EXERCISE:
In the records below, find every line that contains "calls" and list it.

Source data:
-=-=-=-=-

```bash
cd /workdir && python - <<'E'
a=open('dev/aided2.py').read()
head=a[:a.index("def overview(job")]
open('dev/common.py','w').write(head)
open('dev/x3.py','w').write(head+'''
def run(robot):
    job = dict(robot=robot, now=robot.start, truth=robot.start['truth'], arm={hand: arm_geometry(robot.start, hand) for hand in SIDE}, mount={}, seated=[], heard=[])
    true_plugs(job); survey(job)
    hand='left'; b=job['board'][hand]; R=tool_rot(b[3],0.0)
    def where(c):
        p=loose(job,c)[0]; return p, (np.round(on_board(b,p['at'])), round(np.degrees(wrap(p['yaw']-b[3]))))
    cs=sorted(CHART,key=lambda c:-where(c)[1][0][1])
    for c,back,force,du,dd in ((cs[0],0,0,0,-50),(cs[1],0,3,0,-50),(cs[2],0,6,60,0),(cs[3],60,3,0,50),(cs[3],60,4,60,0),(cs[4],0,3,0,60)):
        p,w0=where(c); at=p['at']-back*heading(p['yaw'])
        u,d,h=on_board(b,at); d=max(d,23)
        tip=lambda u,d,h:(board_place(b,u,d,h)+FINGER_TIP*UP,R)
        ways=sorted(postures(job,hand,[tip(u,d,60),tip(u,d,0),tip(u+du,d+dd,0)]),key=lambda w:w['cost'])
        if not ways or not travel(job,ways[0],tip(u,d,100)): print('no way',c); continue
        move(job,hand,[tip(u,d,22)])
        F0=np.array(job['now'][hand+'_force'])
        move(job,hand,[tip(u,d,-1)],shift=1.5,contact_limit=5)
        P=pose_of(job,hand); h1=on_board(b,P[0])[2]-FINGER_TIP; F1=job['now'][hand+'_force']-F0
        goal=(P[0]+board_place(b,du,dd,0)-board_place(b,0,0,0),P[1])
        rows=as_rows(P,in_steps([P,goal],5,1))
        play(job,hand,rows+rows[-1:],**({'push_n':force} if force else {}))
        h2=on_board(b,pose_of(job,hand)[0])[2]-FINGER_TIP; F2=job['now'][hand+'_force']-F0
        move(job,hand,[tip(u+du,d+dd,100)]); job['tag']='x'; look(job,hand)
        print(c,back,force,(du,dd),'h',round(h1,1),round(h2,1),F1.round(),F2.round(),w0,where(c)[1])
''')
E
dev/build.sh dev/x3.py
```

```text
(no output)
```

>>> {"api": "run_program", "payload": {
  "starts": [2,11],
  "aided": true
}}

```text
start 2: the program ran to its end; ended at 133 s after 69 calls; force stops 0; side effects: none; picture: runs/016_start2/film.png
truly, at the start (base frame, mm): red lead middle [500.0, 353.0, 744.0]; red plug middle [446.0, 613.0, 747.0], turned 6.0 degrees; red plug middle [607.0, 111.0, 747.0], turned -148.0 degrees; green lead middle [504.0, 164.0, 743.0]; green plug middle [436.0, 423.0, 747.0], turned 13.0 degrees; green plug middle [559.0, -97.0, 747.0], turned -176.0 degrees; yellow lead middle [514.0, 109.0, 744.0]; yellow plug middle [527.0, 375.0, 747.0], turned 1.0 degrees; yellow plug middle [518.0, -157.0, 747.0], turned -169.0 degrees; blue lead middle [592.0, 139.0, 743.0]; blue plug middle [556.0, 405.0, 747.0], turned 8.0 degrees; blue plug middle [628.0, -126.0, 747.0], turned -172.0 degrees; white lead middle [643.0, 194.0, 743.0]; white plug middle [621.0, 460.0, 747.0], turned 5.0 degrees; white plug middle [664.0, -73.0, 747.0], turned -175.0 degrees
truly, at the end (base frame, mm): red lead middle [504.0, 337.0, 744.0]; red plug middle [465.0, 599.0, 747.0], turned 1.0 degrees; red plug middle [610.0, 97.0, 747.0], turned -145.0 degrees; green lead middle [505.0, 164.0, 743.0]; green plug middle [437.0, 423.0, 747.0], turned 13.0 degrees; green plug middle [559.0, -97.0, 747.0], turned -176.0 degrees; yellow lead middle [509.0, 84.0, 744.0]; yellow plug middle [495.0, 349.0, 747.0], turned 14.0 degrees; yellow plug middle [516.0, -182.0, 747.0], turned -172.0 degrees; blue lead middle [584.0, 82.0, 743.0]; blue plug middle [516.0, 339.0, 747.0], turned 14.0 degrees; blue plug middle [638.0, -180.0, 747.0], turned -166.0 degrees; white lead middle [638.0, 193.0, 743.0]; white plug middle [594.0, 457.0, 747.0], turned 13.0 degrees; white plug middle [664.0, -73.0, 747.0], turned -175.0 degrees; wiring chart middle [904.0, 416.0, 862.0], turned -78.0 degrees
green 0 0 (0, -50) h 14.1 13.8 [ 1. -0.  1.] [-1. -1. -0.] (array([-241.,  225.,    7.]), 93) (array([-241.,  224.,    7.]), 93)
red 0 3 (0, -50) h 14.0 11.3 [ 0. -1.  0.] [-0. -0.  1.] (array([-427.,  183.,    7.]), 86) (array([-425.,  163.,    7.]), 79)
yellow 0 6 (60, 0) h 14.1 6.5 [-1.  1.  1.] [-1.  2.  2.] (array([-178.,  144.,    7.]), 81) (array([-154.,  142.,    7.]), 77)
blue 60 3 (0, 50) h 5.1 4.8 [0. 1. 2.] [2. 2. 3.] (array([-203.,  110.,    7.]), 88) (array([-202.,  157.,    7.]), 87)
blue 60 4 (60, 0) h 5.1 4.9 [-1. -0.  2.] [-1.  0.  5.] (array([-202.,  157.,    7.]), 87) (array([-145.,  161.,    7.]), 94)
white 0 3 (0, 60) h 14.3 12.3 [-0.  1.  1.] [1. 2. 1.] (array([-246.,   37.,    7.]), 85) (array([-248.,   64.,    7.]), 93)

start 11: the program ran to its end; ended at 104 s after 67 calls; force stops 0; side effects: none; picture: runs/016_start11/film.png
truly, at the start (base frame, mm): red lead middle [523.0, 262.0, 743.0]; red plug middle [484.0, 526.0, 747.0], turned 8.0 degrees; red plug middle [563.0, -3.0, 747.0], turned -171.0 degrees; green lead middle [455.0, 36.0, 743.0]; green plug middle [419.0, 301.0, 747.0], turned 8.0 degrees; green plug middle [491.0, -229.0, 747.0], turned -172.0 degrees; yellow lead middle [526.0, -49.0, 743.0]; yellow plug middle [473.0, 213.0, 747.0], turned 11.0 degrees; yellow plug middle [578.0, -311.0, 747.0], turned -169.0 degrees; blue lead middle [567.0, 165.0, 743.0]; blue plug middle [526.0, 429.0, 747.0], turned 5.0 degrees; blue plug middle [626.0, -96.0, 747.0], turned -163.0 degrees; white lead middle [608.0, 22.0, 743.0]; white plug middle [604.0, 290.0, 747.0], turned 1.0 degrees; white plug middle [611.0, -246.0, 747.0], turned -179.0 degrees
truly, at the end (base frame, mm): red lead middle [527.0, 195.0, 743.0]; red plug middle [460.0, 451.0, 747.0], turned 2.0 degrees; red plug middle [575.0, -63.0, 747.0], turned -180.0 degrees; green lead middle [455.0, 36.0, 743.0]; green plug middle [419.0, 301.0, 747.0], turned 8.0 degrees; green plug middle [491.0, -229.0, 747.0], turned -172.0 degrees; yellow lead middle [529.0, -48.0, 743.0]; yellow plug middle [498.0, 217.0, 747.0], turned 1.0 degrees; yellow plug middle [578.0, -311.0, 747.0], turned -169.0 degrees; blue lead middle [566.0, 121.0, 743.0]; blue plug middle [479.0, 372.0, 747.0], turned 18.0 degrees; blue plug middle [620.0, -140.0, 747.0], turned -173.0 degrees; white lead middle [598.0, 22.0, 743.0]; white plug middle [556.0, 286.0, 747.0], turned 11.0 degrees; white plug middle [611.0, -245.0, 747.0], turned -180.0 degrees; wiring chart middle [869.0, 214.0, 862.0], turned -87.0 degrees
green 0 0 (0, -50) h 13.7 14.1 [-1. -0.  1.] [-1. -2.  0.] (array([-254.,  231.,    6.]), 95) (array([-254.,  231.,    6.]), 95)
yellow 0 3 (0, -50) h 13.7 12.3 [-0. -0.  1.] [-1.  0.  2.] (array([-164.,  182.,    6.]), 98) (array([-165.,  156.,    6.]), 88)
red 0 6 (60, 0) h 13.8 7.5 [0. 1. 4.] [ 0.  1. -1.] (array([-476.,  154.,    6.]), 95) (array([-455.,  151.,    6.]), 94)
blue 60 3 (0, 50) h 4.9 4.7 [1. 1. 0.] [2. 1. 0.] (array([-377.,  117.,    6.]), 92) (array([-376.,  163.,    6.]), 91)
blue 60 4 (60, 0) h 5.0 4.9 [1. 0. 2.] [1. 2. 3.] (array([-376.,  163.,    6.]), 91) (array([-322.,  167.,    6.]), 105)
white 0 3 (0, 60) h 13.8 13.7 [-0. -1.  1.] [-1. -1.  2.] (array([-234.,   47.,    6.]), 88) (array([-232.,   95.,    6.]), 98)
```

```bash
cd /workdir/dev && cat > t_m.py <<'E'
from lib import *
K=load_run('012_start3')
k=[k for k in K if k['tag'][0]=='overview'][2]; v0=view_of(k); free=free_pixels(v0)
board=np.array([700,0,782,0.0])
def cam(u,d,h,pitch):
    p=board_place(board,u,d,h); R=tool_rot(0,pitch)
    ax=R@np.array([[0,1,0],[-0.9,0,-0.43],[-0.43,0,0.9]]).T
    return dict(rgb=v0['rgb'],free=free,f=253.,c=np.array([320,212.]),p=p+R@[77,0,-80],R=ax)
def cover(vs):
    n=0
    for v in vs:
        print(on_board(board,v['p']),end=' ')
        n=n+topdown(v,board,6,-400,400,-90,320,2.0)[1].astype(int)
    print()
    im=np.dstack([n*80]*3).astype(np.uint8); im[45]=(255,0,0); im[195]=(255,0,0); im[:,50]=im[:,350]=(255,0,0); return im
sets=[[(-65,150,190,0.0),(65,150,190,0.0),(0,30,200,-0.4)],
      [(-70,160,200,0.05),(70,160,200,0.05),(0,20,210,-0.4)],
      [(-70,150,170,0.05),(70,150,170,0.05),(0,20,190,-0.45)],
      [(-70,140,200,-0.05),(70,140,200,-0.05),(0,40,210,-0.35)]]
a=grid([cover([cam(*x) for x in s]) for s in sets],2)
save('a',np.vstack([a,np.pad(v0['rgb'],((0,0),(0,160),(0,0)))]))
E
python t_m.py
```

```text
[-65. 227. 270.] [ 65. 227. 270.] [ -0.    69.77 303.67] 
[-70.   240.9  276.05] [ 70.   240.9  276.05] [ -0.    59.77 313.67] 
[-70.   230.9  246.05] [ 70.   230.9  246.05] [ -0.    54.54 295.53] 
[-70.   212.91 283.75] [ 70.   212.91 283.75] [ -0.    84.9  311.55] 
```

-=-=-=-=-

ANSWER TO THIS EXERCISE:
start 2: the program ran to its end; ended at 133 s after 69 calls; force stops 0; side effects: none; picture: runs/016_start2/film.png
start 11: the program ran to its end; ended at 104 s after 67 calls; force stops 0; side effects: none; picture: runs/016_start11/film.png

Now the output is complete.